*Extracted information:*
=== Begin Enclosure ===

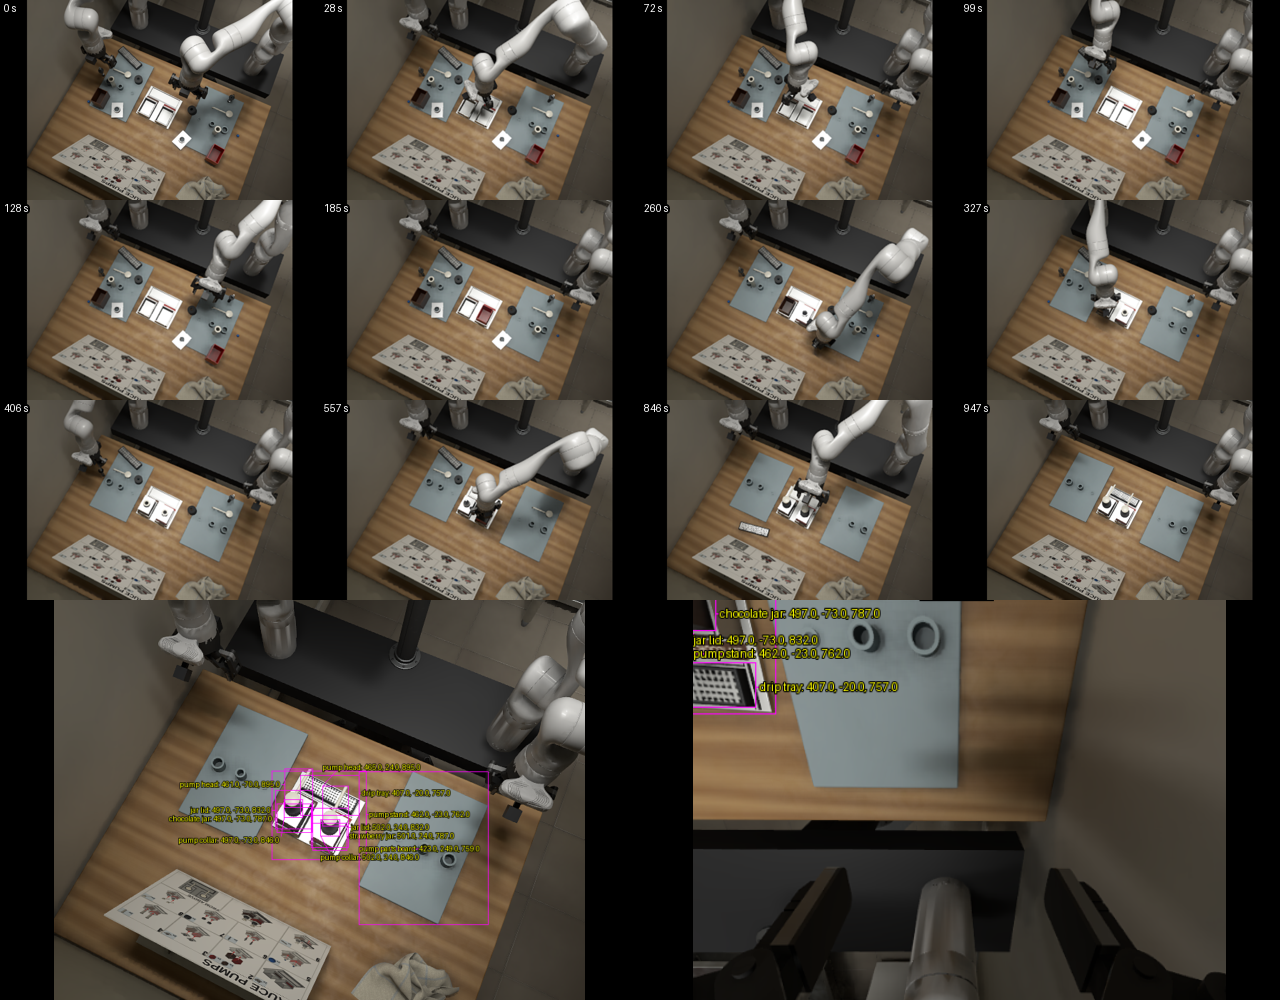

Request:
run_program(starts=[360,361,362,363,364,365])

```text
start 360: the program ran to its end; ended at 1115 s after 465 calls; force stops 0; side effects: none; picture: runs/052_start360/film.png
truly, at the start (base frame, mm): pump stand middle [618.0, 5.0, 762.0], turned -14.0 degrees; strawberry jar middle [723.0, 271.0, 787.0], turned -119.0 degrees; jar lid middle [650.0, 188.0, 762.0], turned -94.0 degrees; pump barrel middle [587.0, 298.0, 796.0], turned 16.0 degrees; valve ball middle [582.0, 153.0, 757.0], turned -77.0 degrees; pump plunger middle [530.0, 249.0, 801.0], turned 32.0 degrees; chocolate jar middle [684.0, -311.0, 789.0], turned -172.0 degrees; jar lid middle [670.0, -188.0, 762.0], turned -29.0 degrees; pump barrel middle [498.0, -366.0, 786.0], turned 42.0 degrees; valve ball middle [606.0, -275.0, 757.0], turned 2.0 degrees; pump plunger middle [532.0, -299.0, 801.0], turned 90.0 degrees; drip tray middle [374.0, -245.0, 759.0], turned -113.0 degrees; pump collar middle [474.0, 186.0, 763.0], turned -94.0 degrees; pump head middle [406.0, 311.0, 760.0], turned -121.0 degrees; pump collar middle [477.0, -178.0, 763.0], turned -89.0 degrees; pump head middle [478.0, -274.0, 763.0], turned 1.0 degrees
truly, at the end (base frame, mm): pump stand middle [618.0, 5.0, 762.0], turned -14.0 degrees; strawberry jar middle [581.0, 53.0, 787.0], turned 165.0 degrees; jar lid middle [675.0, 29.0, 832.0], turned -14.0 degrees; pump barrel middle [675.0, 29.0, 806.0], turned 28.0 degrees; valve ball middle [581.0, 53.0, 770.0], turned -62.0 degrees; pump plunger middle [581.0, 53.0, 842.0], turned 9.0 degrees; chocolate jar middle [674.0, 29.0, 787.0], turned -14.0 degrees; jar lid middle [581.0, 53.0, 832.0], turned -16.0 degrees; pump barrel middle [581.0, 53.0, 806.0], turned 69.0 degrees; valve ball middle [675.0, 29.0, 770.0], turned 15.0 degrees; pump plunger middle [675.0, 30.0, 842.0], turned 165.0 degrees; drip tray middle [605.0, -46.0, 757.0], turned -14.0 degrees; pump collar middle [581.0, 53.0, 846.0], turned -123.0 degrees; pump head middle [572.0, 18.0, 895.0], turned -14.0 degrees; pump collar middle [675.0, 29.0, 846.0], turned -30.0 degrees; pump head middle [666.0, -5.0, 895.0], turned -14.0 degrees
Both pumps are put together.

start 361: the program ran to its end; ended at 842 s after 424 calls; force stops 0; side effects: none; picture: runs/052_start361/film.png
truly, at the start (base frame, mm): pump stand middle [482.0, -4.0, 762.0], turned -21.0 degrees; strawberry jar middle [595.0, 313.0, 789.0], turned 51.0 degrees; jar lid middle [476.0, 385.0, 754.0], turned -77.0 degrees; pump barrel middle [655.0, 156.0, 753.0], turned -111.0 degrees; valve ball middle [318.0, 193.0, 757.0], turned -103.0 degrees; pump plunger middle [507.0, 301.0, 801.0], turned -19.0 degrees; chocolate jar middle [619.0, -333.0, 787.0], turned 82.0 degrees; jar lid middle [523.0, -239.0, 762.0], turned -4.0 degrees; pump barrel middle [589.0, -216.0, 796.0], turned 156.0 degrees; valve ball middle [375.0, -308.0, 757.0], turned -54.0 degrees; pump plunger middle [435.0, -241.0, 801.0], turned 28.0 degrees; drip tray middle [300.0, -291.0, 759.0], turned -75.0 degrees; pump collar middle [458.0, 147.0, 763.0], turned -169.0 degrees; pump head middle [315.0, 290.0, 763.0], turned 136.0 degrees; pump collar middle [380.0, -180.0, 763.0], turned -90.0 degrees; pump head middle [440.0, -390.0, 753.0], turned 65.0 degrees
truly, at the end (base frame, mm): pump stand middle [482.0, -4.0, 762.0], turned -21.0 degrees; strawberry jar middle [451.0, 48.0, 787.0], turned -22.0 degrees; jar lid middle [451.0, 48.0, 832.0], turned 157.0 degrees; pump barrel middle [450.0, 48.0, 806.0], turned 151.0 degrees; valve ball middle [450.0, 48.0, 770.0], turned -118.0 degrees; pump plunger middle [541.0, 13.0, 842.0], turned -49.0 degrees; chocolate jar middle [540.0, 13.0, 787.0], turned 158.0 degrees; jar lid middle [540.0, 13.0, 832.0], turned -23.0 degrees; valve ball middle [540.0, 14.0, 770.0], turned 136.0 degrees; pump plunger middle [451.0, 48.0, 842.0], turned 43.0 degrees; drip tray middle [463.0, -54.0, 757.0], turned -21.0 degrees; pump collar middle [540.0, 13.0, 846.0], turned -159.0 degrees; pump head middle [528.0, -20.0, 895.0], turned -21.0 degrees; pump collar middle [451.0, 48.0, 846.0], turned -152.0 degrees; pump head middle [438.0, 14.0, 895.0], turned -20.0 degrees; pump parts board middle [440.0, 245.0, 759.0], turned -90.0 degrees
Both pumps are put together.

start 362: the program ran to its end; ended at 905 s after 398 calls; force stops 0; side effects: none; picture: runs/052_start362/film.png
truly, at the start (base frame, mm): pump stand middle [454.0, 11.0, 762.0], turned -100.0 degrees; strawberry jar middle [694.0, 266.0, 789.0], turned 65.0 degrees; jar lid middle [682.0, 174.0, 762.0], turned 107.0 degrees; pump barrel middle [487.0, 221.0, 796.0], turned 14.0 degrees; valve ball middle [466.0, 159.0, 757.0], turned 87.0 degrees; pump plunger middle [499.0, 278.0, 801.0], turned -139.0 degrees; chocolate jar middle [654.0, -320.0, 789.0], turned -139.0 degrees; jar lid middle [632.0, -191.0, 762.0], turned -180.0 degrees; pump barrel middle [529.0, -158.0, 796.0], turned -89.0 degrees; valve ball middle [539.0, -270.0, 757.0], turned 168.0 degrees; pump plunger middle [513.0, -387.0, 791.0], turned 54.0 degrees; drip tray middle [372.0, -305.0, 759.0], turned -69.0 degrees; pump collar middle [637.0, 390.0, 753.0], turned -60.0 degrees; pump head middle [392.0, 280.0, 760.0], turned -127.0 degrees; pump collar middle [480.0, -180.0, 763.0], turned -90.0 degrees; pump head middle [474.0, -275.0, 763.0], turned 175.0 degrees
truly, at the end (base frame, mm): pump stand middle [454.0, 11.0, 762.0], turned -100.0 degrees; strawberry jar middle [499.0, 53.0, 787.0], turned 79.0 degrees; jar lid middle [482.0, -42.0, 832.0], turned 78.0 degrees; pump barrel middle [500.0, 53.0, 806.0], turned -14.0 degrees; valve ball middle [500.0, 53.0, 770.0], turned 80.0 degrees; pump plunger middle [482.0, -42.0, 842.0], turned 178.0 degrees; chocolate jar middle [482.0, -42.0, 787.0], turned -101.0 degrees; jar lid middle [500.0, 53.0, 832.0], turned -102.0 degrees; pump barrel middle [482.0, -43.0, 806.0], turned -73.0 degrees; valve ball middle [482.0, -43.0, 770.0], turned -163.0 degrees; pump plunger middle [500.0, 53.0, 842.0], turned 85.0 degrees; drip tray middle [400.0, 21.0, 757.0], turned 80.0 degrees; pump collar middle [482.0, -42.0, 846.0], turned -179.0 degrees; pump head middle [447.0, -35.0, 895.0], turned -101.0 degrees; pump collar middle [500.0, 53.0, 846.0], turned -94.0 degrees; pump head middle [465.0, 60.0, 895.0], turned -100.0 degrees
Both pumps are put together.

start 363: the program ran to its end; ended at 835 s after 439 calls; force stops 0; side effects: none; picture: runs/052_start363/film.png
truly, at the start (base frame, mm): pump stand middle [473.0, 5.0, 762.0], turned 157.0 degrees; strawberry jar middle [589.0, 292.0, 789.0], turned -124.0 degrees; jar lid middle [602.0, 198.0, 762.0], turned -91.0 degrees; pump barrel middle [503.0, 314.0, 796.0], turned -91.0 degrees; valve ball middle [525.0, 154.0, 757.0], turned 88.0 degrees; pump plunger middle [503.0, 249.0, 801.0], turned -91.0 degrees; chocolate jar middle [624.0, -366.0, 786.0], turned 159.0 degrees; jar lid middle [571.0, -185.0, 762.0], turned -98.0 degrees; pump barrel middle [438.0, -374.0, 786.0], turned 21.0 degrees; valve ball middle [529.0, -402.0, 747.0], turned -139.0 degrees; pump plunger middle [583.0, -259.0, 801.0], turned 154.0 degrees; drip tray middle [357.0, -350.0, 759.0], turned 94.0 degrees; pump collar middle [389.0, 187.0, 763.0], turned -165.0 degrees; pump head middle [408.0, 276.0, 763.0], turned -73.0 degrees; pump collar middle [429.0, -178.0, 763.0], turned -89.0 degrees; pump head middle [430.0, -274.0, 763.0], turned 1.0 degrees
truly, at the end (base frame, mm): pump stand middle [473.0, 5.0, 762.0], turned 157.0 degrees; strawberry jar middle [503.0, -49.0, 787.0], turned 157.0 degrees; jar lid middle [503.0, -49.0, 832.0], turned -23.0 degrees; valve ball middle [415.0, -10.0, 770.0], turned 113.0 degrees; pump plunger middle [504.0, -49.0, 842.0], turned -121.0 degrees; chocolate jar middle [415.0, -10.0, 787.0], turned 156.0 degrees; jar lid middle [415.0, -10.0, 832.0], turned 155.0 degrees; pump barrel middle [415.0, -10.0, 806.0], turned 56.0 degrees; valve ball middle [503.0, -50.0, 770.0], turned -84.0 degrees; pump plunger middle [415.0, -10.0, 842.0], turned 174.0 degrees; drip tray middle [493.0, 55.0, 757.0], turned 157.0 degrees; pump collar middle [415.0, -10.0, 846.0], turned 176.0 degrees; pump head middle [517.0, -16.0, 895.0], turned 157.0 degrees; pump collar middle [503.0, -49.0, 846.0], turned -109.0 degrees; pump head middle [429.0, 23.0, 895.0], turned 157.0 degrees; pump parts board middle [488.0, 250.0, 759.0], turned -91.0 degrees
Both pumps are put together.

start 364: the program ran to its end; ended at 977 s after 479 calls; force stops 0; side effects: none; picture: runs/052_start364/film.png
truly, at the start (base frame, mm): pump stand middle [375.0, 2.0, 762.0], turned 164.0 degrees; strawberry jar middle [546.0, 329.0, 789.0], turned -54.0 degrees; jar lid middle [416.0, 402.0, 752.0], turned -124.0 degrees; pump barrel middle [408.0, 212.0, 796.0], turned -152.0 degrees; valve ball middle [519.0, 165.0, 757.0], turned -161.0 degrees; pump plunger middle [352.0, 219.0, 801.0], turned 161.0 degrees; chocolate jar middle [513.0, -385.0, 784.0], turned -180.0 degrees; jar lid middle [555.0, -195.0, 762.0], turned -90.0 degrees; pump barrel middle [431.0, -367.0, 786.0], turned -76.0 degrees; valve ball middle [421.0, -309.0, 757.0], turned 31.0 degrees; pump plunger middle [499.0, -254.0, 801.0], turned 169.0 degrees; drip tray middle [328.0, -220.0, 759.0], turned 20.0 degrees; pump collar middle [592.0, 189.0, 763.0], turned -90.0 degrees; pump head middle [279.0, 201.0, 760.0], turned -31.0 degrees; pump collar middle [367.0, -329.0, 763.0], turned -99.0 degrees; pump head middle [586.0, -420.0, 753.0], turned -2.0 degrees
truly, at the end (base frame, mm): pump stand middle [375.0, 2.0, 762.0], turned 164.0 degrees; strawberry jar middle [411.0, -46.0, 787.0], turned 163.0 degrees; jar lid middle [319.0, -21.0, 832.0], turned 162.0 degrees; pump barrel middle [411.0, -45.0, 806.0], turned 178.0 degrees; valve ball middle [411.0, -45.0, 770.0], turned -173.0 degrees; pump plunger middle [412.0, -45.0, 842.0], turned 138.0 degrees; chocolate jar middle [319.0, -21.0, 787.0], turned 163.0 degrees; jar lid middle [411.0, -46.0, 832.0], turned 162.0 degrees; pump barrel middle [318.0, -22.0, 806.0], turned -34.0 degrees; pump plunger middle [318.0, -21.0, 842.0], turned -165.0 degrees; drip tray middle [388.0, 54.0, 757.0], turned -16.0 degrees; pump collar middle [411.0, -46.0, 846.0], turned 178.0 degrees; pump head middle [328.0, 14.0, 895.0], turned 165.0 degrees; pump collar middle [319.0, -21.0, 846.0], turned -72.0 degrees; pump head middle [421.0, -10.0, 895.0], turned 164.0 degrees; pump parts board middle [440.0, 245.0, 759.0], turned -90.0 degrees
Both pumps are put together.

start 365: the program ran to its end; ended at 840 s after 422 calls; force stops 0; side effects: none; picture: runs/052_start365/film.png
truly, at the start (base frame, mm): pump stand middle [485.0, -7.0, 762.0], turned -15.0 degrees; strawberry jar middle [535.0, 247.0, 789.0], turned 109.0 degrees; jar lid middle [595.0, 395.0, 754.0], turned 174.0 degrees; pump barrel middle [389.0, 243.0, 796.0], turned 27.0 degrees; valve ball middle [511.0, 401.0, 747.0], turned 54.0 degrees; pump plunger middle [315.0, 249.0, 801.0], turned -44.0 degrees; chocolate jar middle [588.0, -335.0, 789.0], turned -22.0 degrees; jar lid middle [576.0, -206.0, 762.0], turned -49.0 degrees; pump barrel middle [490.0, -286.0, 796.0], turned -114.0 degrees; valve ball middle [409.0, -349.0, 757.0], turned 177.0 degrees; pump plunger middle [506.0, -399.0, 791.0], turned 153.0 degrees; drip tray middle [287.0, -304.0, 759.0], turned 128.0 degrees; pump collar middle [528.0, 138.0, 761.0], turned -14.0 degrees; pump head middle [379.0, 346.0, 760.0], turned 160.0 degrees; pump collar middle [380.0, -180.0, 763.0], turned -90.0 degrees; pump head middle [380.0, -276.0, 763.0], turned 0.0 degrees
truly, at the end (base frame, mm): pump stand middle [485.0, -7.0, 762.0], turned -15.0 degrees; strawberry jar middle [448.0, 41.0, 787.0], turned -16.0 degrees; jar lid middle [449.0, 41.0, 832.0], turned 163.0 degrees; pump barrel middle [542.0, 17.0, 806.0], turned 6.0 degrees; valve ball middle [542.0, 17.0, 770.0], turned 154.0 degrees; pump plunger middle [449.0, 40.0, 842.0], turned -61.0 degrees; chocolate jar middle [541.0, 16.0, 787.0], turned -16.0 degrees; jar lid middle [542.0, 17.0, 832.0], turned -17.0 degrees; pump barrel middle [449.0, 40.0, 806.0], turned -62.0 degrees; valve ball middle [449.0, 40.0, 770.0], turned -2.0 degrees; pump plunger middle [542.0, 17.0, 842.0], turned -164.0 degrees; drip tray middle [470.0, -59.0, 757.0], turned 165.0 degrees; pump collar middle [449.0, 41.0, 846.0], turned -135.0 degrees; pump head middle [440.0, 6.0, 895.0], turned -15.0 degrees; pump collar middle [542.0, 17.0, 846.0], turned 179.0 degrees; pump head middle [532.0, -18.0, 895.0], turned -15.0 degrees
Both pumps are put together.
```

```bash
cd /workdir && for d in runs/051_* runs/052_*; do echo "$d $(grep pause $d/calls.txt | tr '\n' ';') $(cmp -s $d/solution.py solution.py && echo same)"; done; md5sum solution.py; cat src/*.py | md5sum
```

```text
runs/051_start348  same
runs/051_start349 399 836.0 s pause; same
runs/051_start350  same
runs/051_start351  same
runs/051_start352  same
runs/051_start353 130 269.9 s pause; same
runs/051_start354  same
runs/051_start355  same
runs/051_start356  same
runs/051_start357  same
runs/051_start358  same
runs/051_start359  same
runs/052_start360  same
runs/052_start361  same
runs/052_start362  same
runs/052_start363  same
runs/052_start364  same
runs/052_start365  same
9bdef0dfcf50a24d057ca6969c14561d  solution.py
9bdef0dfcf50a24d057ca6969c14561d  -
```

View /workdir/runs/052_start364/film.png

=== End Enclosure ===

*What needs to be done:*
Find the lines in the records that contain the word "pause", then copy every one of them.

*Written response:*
cd /workdir && for d in runs/051_* runs/052_*; do echo "$d $(grep pause $d/calls.txt | tr '\n' ';') $(cmp -s $d/solution.py solution.py && echo same)"; done; md5sum solution.py; cat src/*.py | md5sum
runs/051_start349 399 836.0 s pause; same
runs/051_start353 130 269.9 s pause; same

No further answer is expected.